In short, public opinion has changed and the industry acknowledges that it must now avoid wholesale promotion of a product that many people consider unacceptable. Peter Swain, president of Media Buying Services in Toronto, said he does not expect an "avalanche of advertising" from the tobacco companies. "They'd have to be brain dead to thumb their noses at public opinion and the government." Some health groups, while disappointed with the ruling, share the view that the companies are unlikely to go on an advertising binge for fear of a public backlash. "It's going to be very hard to go back," said Ken Kyle, director of public issues for the Canadian Cancer Society. "We're not used to seeing billboards in our face with cigarette packs on them."

Despite the ruling, the government will not back down from its aim to get Canadians to quit smoking or never start. More than 40,000 Canadians a year die as a direct result of tobacco use and the government is "going to do everything we can to stop it," said Marleau, who noted approvingly that the court upheld the federal government's power to control tobacco products. But Marleau admitted in a statement that the ruling was a disappointment. It may also finish off her controversial plans to make tobacco companies put cigarettes in plain packages stripped of trademarks and marketing adornments.

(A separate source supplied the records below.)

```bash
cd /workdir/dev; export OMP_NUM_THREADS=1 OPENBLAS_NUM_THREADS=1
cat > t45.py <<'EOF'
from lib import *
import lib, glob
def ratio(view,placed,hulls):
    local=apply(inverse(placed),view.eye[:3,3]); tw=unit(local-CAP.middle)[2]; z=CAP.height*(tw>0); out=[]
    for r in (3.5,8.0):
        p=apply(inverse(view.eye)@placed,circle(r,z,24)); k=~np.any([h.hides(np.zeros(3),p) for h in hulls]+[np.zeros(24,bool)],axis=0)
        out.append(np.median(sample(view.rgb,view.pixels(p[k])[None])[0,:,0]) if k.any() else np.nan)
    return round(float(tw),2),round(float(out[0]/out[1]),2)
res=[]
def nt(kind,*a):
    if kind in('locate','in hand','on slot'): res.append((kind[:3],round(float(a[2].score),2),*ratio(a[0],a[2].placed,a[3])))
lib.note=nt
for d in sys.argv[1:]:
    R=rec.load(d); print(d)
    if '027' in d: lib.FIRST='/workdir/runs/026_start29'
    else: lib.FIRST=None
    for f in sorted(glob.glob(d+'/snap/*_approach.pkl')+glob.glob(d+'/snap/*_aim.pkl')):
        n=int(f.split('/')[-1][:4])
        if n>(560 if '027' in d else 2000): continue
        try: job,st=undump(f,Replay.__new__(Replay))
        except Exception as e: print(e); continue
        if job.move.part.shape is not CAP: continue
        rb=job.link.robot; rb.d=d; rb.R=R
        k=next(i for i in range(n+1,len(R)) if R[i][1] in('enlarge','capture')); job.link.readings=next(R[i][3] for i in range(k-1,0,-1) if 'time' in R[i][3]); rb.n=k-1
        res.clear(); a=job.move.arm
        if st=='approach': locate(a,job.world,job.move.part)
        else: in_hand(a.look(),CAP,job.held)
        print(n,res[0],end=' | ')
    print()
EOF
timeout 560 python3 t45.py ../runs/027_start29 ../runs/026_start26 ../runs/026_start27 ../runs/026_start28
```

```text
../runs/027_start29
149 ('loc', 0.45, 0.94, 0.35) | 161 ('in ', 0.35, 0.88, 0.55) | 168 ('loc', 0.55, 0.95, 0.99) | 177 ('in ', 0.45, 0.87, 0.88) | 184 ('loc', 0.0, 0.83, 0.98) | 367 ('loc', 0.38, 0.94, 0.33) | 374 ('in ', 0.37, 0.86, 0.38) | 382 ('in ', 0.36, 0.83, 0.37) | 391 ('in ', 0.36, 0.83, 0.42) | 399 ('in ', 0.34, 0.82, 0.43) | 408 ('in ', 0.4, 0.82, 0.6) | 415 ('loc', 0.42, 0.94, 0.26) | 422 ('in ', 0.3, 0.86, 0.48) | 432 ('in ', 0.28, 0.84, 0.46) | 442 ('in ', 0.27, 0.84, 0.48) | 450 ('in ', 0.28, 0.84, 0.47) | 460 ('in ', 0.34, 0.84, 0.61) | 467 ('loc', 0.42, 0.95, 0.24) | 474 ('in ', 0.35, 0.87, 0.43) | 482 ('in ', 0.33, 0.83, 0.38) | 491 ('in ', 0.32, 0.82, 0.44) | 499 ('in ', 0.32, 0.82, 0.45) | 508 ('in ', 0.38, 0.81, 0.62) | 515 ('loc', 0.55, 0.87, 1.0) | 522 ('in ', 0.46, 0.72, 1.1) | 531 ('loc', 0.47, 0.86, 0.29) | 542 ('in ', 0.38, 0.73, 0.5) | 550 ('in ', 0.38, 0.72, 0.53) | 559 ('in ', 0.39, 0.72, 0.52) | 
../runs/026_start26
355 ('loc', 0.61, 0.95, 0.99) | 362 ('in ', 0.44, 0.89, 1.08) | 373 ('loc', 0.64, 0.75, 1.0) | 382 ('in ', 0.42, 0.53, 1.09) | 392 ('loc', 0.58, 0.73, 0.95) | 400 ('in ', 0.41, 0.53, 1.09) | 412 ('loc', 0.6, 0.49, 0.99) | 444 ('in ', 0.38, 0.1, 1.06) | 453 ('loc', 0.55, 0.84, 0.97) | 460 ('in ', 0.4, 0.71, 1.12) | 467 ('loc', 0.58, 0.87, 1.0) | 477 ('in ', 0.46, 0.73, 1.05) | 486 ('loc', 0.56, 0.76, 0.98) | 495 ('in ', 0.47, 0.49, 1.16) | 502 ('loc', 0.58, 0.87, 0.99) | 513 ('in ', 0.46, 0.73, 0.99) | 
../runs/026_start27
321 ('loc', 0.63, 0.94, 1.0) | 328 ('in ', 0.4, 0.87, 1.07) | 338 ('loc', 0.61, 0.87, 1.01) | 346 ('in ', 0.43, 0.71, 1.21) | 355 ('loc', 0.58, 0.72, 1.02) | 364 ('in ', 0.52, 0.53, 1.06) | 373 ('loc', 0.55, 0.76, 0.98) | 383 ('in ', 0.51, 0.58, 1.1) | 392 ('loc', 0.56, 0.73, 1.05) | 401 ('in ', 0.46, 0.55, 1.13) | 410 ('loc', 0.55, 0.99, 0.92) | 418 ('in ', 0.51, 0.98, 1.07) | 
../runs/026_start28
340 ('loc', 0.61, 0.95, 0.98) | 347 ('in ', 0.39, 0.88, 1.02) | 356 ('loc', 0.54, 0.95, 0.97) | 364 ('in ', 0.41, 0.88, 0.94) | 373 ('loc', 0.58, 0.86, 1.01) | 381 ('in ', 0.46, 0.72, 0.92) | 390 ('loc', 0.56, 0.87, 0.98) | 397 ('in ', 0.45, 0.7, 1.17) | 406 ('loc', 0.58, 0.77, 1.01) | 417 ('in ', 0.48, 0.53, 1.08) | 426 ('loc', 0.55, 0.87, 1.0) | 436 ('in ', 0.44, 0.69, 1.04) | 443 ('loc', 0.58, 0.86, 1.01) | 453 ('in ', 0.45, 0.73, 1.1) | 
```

Inside the Commons and out, Liberal and opposition MPs told Marleau that her tobacco strategy is badly in need of repair. "What is left of the minister's anti-smoking policy?" chided Bloc Québécois MP Michel Daviault. Even Winnipeg Liberal MP Rey Pagtakhan, a medical doctor, admitted that the decision poses a dilemma for Ottawa. He proposed that the government could reintroduce the law but use the notwithstanding clause of the Charter of Rights to shelter it from court challenges. While Marleau did not directly rule out that idea, she suggested that its first-time use by the federal government to avoid the charter would be unlikely. "The charter is a statute of the federal government. I think we'll have to leave that be for now."

The Supreme Court did give the government some broad hints about what legislation might pass constitutional muster. Health warnings, with attribution, "can and should be placed" on cigarette packages, Justice Frank Iacobucci wrote. And there were strong indications that the court might uphold bans on promotions directed at adolescents and on so-called lifestyle ads, in which the focus is generally on attractive young people rather the product itself. The problem, Iacobucci and other judges wrote in the majority decision, was the "total and absolute ban on advertising without a justifiable basis for it."

In fact, in its small print, the decision suggests that it may well be possible for Ottawa to craft tough legislation against the tobacco industry that would be charter-proof. The court majority said it had no problem with the federal government's desire to treat tobacco promotion and advertising as a "valid exercise of the criminal law power." The court also described tobacco's effects as "evil" and noted that the "detrimental health effects caused by tobacco consumption" had been "clearly demonstrated" during the case. The ruling was not based on health considerations but on the court's expressed reticence to let the state override constitutional rights. The fault with the legislation was that the government never proved that less draconian measures might have served the same purpose. "Several less intrusive alternative measures would have been a reasonable impairment of the right to free expression," Justice Beverley McLachlin wrote.

Anti-smoking activists said the judgment could actually force the government to get tougher with the industry, perhaps by including tobacco products under the Hazardous Products Act. Said Eric LeGresley, counsel for the Non-Smokers' Rights Association: "This decision says that if you have a problem with the product, deal with the product, not the advertising." The tobacco wars, it seems, are far from over.